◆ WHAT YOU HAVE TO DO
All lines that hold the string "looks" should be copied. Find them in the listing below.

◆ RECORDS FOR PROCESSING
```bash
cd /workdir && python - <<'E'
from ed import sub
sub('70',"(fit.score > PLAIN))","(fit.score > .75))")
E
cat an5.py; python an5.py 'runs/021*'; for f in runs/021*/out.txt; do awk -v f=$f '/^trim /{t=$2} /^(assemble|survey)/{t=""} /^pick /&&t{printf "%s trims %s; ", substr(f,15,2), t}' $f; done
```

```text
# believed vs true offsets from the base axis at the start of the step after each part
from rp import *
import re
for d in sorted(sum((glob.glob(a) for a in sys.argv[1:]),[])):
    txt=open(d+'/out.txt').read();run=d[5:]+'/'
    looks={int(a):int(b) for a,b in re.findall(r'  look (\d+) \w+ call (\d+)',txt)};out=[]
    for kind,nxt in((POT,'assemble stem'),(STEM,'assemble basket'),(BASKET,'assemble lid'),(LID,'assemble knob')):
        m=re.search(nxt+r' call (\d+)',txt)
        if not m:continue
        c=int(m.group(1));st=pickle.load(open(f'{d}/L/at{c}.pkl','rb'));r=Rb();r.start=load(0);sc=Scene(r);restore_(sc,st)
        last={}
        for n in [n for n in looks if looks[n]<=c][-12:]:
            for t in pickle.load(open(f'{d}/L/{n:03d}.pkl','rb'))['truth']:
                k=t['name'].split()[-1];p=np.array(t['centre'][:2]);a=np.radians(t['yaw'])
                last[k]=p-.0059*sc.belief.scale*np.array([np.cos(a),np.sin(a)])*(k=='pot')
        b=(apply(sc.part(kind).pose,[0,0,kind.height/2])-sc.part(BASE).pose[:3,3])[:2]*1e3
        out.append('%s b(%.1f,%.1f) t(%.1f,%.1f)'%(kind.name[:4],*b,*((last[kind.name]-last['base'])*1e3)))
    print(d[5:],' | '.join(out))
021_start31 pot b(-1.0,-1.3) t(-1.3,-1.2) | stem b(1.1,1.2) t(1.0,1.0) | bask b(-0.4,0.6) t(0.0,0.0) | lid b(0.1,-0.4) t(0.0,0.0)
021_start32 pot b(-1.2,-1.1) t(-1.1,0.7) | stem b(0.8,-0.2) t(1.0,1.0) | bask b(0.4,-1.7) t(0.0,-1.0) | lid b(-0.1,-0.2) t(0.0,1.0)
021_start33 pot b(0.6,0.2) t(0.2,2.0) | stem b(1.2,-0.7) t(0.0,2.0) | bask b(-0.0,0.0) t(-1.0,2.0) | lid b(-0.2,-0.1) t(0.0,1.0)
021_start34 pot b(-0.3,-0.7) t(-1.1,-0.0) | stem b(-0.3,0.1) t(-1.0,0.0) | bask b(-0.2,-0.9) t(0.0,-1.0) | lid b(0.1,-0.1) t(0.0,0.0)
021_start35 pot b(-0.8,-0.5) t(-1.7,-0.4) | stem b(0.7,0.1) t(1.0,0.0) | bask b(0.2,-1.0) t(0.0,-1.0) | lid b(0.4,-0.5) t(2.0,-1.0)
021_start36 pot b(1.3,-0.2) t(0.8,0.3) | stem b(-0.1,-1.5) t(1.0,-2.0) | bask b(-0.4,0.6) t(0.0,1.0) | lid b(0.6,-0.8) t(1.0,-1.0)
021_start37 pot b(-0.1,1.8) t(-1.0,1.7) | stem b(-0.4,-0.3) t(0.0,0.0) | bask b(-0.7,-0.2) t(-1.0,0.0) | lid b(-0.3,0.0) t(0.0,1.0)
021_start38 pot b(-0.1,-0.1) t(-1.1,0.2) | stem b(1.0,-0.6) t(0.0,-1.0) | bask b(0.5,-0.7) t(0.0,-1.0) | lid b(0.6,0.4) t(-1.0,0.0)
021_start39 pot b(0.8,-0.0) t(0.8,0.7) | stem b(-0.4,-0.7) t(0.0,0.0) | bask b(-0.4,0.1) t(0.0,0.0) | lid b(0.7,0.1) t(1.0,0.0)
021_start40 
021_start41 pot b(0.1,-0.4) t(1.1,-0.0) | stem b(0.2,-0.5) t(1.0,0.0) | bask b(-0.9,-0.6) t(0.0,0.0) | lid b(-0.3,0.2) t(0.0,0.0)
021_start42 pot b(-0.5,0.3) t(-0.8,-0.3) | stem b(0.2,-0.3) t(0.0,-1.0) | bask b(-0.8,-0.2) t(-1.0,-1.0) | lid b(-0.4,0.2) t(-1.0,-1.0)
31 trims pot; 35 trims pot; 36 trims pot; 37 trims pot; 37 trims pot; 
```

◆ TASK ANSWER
    looks={int(a):int(b) for a,b in re.findall(r'  look (\d+) \w+ call (\d+)',txt)};out=[]
        for n in [n for n in looks if looks[n]<=c][-12:]:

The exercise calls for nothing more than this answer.